Dumped with a cargo of caged animals onto a barge helmed by frightening and unusual deckhands, rescued shipwreck survivor Edward Parker (Richard Arlen) sees his fresh run of good fortune turn grave as the vessel heads into the mist toward a mysterious, uncharted island. The captain is Dr. Moreau (Charles Laughton), who is not only the recipient of the animal cargo, but also the owner of the hidden island. As the vessel docks, charming Moreau assures Parker he will be sent to a local port in the morning, providing he can rely on Parker's discretion about some of the strange things he may see while an “uninvited guest.”
As Parker follows Moreau through the jungle, he sees brooding natives who appear human but have distinctly feral features. Moreau, brandishing a whip on these bizarre creatures, reminds Parker about discretion as they approach his compound. Once inside, Moreau introduces Parker to a shy, beautiful, young woman, Lota (Kathleen Burke). Later that evening, Parker and Lota are interrupted by horrible screams from within Moreau's compound. Terrified, Lota explains to a shocked Parker that the screams are coming from the “house of pain.”

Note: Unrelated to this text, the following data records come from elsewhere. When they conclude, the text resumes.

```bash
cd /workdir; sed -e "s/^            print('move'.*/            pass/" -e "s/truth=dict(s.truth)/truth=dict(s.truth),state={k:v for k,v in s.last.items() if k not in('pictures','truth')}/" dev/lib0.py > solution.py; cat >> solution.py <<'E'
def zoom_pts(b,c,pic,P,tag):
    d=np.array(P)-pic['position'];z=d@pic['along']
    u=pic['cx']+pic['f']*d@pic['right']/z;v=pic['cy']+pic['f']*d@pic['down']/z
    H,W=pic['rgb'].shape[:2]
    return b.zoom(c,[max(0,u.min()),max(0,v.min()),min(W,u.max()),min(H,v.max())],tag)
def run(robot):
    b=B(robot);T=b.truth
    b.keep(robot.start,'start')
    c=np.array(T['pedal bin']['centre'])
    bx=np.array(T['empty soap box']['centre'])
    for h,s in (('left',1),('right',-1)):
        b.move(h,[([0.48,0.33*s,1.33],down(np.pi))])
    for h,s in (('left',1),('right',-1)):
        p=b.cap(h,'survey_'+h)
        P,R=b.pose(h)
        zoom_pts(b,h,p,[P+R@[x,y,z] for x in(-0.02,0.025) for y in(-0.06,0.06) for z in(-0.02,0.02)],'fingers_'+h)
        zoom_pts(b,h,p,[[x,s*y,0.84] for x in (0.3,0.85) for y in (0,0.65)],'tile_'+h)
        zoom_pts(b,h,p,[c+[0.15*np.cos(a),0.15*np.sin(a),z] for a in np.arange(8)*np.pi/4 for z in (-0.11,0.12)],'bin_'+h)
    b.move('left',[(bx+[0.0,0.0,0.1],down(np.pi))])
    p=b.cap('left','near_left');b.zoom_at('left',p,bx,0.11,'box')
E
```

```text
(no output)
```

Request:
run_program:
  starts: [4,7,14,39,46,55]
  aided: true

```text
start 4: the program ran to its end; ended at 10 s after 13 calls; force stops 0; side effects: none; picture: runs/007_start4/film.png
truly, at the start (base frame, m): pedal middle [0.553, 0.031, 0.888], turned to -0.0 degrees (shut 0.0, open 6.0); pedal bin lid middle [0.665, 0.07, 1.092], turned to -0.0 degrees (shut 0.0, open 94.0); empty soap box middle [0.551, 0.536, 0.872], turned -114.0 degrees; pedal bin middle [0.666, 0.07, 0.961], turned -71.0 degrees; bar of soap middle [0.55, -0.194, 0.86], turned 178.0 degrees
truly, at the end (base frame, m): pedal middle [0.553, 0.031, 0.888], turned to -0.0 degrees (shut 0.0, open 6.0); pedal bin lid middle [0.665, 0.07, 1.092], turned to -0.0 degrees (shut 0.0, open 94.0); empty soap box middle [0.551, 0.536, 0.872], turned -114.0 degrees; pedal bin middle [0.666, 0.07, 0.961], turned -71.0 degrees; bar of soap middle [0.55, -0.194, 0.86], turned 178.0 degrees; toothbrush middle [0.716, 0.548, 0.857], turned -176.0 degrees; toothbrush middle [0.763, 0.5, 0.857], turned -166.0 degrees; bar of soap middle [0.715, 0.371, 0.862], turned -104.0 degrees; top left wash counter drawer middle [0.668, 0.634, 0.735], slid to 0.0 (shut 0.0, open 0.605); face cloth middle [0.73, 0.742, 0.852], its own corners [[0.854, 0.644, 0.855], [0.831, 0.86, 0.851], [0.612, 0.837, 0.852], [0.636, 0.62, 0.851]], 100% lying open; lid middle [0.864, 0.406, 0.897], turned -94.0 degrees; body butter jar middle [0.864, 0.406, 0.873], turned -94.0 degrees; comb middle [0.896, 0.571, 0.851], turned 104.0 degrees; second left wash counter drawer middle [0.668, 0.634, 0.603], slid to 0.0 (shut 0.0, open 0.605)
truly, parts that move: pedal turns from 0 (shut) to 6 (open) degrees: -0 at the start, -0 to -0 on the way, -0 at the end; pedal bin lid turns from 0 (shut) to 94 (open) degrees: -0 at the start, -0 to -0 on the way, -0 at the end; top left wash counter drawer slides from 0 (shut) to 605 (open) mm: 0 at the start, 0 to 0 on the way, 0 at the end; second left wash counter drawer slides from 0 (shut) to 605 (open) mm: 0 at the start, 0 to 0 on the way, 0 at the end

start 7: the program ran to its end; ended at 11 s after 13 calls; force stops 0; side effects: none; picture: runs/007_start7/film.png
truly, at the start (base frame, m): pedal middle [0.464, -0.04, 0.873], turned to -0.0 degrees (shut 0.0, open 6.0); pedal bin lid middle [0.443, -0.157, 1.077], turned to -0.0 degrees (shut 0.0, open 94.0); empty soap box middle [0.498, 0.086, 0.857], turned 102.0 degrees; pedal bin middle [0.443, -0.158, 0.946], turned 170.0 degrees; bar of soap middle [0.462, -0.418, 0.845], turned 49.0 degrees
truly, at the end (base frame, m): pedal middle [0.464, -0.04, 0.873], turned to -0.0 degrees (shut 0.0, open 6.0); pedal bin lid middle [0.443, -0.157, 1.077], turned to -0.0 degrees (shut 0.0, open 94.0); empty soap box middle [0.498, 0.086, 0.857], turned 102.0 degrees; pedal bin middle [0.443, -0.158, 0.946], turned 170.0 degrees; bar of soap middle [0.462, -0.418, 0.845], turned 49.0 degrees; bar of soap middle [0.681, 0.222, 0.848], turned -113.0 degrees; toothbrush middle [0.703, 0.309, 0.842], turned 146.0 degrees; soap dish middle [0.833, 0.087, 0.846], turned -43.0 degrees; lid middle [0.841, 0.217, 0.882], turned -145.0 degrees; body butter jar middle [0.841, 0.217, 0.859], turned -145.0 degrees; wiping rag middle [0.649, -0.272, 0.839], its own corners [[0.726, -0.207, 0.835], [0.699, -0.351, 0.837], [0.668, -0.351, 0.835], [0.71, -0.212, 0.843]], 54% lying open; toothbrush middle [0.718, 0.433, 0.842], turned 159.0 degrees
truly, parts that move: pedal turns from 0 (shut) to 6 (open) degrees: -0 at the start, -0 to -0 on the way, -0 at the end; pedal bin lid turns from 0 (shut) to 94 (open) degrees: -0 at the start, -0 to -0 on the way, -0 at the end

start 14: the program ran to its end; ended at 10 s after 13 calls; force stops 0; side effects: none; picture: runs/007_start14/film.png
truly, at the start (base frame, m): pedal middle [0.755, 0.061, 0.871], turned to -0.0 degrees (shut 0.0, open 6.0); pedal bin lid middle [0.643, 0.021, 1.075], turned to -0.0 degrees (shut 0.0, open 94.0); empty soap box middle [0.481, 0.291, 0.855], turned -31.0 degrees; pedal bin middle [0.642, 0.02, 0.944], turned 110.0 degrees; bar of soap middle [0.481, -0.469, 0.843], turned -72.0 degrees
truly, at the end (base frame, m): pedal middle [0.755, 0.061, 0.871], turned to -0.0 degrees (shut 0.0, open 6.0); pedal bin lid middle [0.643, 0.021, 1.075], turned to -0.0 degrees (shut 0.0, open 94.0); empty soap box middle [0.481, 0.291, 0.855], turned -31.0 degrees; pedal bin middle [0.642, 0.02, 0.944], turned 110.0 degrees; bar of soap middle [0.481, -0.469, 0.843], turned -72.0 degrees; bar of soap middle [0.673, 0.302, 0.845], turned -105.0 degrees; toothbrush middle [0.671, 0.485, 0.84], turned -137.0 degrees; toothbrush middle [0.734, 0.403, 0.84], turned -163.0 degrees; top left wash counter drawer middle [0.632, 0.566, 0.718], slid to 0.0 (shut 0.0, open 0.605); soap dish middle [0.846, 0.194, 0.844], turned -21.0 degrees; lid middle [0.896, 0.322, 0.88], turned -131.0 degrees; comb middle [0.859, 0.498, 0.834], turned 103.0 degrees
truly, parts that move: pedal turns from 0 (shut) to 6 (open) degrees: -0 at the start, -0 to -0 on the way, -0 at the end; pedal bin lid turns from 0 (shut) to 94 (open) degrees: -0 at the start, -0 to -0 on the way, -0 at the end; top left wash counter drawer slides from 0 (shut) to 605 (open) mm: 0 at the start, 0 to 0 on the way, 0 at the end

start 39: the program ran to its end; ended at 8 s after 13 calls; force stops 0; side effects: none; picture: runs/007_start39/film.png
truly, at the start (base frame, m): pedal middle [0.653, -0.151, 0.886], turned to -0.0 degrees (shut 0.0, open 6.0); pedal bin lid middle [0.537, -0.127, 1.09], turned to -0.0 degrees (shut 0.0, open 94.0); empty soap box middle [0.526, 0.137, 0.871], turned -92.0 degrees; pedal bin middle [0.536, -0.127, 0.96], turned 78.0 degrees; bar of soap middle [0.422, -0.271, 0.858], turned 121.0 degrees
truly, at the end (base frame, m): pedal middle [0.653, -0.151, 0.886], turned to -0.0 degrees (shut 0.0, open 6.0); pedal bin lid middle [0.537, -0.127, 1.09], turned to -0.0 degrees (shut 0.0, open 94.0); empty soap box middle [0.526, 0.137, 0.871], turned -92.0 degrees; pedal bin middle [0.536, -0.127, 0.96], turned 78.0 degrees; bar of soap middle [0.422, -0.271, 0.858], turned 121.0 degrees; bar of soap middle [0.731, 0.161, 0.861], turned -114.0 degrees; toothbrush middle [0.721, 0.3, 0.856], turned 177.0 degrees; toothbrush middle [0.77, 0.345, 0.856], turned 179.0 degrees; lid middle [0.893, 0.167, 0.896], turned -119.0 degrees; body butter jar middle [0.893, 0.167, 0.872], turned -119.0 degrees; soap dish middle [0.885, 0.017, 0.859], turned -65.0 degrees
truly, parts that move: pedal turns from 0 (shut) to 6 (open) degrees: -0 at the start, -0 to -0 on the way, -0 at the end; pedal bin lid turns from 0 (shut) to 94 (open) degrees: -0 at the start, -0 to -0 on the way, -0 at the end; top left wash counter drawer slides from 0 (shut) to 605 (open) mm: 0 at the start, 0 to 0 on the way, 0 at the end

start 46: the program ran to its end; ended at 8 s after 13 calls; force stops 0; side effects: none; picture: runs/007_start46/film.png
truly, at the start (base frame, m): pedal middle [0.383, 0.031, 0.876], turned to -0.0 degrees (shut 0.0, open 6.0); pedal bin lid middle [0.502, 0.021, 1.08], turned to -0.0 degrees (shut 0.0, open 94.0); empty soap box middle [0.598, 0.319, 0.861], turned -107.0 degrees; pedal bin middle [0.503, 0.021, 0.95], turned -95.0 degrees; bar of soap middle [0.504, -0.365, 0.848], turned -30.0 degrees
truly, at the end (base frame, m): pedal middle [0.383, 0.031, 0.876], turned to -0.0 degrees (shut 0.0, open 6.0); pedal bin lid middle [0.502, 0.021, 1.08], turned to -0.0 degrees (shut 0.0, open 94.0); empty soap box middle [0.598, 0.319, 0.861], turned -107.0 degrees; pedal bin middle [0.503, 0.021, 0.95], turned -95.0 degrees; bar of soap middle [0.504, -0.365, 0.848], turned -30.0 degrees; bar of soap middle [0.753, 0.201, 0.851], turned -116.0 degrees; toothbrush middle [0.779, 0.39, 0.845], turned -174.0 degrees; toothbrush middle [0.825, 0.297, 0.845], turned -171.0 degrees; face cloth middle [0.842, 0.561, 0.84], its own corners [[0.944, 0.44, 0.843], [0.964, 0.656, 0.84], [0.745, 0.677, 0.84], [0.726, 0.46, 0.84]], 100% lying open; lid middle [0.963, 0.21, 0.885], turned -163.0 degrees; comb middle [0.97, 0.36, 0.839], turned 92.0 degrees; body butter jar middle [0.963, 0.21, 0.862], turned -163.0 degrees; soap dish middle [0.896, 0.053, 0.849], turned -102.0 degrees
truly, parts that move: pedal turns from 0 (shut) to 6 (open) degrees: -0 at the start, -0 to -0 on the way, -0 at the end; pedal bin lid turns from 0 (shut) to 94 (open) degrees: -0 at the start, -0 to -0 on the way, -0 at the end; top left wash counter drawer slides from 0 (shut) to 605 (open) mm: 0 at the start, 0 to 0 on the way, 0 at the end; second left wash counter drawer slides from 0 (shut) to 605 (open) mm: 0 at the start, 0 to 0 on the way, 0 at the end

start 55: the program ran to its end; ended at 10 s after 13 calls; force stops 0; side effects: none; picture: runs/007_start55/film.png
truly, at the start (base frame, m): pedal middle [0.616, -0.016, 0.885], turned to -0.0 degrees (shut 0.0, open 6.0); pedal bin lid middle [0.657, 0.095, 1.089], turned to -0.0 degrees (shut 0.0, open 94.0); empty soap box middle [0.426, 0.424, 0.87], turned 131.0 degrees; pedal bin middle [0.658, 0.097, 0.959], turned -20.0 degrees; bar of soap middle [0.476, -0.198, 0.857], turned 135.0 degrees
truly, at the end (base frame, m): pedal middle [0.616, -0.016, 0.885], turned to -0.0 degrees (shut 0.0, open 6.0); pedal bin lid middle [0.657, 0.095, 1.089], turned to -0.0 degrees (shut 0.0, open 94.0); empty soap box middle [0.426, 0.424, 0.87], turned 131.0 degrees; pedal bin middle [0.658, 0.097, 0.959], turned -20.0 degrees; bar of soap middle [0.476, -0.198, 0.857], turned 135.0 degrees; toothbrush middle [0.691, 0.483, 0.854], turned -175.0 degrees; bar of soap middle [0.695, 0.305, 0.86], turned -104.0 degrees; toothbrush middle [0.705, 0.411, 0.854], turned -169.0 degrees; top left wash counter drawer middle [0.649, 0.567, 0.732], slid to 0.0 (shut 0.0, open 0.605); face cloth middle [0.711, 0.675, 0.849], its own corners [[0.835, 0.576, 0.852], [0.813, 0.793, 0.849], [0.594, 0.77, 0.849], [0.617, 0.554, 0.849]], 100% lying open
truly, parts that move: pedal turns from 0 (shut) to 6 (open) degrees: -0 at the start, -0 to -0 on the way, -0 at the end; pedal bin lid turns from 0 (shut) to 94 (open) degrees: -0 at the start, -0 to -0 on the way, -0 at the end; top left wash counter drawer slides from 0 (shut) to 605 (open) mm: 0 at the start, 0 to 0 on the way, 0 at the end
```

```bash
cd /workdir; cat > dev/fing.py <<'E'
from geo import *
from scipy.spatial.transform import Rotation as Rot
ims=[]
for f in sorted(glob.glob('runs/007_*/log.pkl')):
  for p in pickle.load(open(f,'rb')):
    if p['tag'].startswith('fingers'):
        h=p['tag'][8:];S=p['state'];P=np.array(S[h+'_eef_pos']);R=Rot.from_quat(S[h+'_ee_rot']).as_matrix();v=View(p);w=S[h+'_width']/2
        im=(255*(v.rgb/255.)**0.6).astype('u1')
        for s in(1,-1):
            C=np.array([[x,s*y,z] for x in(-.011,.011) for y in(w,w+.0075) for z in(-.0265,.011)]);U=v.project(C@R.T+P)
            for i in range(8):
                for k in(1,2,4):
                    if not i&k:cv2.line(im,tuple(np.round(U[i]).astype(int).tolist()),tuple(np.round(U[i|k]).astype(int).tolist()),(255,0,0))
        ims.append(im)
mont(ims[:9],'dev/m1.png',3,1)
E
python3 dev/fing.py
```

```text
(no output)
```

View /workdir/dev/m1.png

When Parker storms the “house of pain,” he is horrified to find Moreau hunched over an agonizing hybrid of animal and human, performing a savage surgery. Quickly realizing that the strangely feral natives are born in Moreau's “house of pain” laboratory, Parker grabs Lota and opts to sail from the island right away. As they race through the jungle, numerous “half-breed experiments” follow, cornering the pair at a settlement of dozens more frightening “experiments” led by a hirsute creature, the Sayer of the Law (Bela Lugosi). Moreau intervenes and the terrified creatures scramble. Parker and Lota reluctantly turn back to the compound. Moreau explains his diabolical experiments to a horrified Parker, who learns that Lota is a creation from a leopard. Moreau wishes Parker to help him prove Lota's humanity by impregnating her. “Do you know what it means,” the sadistic doctor asks, “to feel like God?”
The early 1930s saw the horror genre flourish in Hollywood after the success of Dracula and Frankenstein from Universal in 1931. Paramount began production on more fiendish adaptations, including H.G. Wells' novel of a mad doctor and his evil practices, The Island of Doctor Moreau. Director Earle C. Kenton had a first-rate creative team on Island of Lost Souls, including art director Hans Dreier and cinematographer Karl Struss, ASC (Sunrise, Aloma of the South Seas). Struss, an accomplished still photographer from New York who had reestablished himself as a cinematographer upon relocating to Hollywood in 1919, seemed the obvious choice for Island after his atmospheric work on Dr. Jekyll and Mr. Hyde (1931). Indeed, Struss' work on Island took his previous efforts on Mr. Hyde a step further with its arch, looming shadows, often unusual camera placement and multi-layered grey scales illuminating Dreier's ornate, exotic and always sinister sets and the film's few Catalina Island locations.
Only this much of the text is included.